A POWER company has signed a £45m contract for a green energy project that will safeguard more than 800 jobs.

The renewable energy scheme will also help the farming and transport sectors, and could create and safeguard hundreds more spin-off jobs.

Sembcorp Utilities, at Wilton, Teesside, has signed its first commercial contract with the company behind the Tees Forest to plant four hectares of fast-growing trees on a farm near Stockton to provide a renewable energy source.

The willow coppice wood, which has high energy properties when burned, will displace fossil fuels such as coal or oil at the Wilton Power Station, which provides electricity and steam to companies including Hunstman, Invista - formerly Dupont - and Uniquema.

A Sembcorp spokesman said: "This will create jobs in the farming and transport sectors within a 50-mile radius of Wilton. The renewable energy sector is a major opportunity for Teesside."

Burning the fast-growing willow is also environmentally beneficial, producing fewer pollutants and less harmful emissions.

About 300,000 tonnes of fresh wood will be needed for the burner each year, from the time it is built in 2007 - coinciding with the first harvest of the coppice.

The company has recently been talking to farmers and farmers' organisations within a 50-mile radius of the site, encouraging them to grow the crop, which is low maintenance and can be grown in most soil types.

SembCorp is guaranteeing farmers a secure market in return for a guaranteed long-term supply. The Government, keen to promote such green energy schemes so the UK can meet environmental commitments, is also offering grants that cover most of the planting costs.

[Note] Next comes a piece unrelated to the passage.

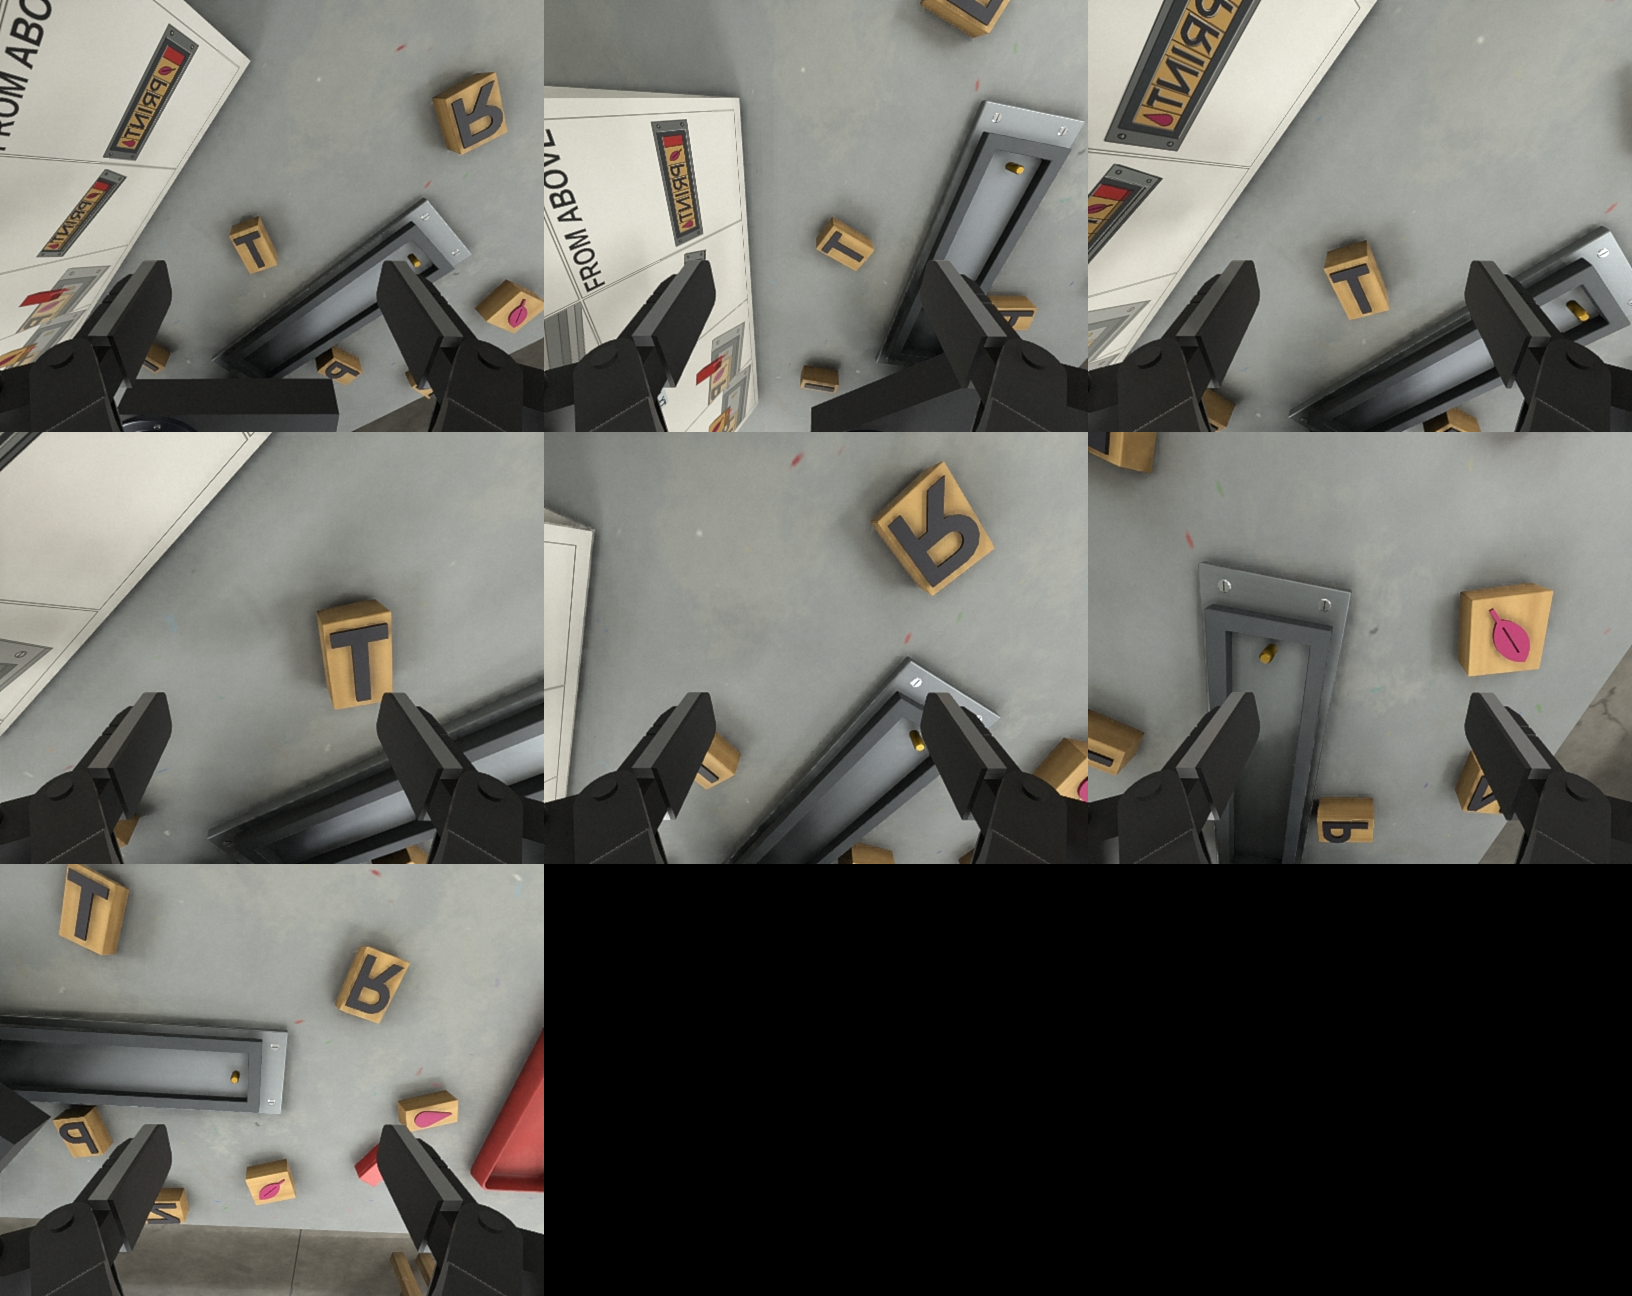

SembCorp Wilton 10 project manager Nick Booth said: "This is the beginning of a tremendously exciting phase in the history of power development at the Wilton site.

"The project will make a big difference to emissions from the site. We are delighted we are off the ground and we want more local farmers and landowning organisations to be partners in this project and recognise the benefits it can bring them."

l Sembcorp is still waiting a decision from the Environment Agency about plans to burn cow fat from cattle slaughtered during the BSE crisis. A five-week trial, which finished last week, was said to have been successful.